Keywords: Acute pain management, Enhanced recovery after surgery, Erector spinae plane, Peripheral nerve block

How to cite this article:
Wong YC, Shyr MH. Bilateral erector spinae plane blocks using a small volume of local anesthetic for acute pain control after single-port laparoscopic surgery. Tzu Chi Med J 2019;31:195-7

How to cite this URL:
Wong YC, Shyr MH. Bilateral erector spinae plane blocks using a small volume of local anesthetic for acute pain control after single-port laparoscopic surgery. Tzu Chi Med J [serial online] 2019 [cited 2021 Apr 21];31:195-7. Available from: https://www.tcmjmed.com/text.asp?2019/31/3/195/245947

  Introduction Top

Contemporary guidelines suggest using multimodal analgesia to provide quality analgesia, with fewer side effects for postoperative pain management targeted at reducing opioid requirements, optimizing analgesia, and shortening the hospital stay[1]. Although surgical site-specific peripheral regional analgesic techniques have not been proven to improve long-term morbidity, they do provide immediate postoperative pain control. They can often reduce postoperative neurological, pulmonary, cardiac, and endocrine complications[2]. Very recently, Forero et al.[3] developed a novel ultrasound-guided regional block technique, the erector spinae plane (ESP) block, for chronic pain management on the trunk. There are no comparative studies that demonstrate if ESP is better than other blocks. Due to its simple nature, this regional analgesic technique has been advocated in many case series for the management of acute postoperative pain on the trunk[4],[5]. Clinical and roentgenological studies suggest that the ESP block is able to block the ventral ramus and provides a somatic analgesic effect[6].

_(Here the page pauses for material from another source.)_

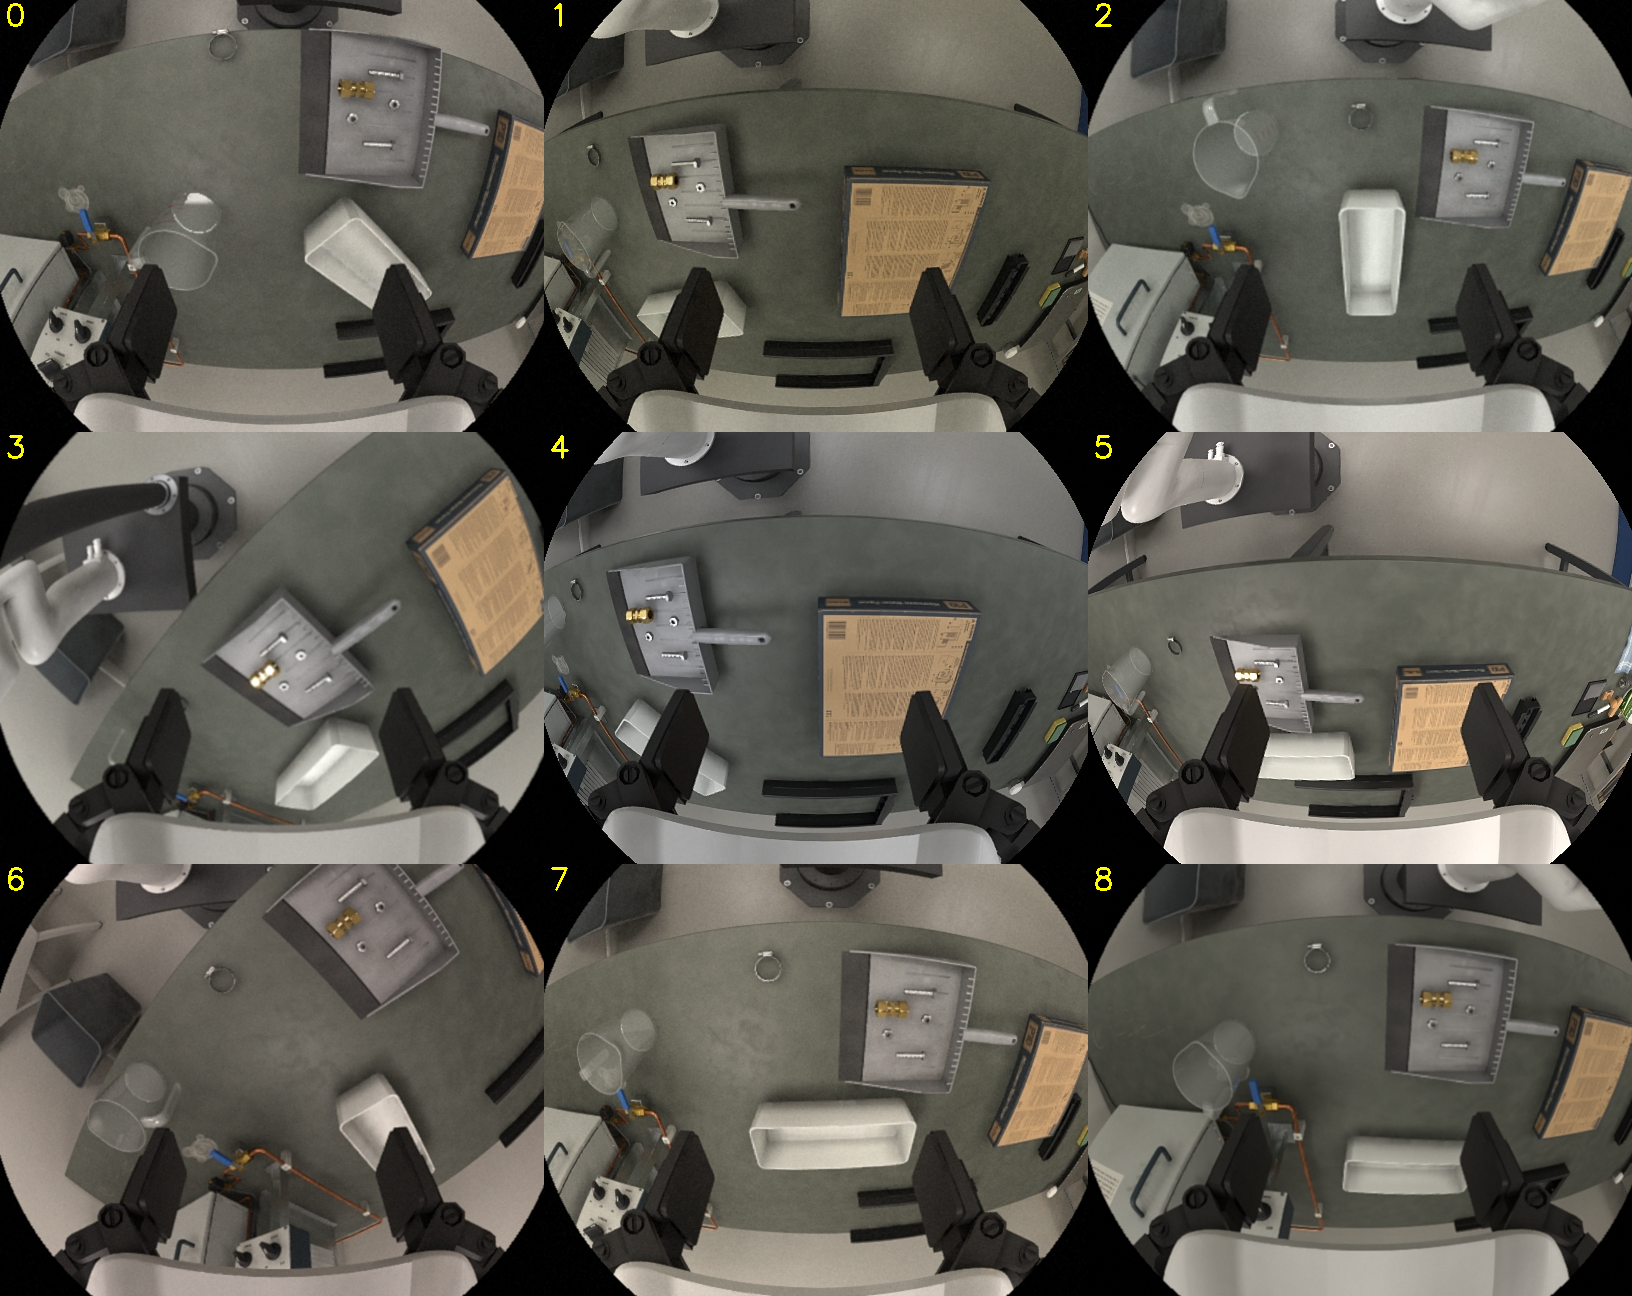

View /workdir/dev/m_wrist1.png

To the best of our knowledge, most published data suggest using 20 mL, 25 mL, or higher volumes of local anesthetics for unilateral ESP block. The use of variable local anesthetic doses, often at the upper dose limit, however, leaves question marks regarding the consistency and safety of the ESP block. Interestingly, Restrepo-Garces et al. noted that the extent and intensity of analgesia were maintained with a continuous infusion regimen of dilute local anesthetic at only 6 mL/h with bilateral ESP when combined with patient-controlled analgesia with morphine[7]. The infusion rate was similar to that which we ordinarily prescribed for epidural blocks. An epidural block provides a segmental block with a small dose.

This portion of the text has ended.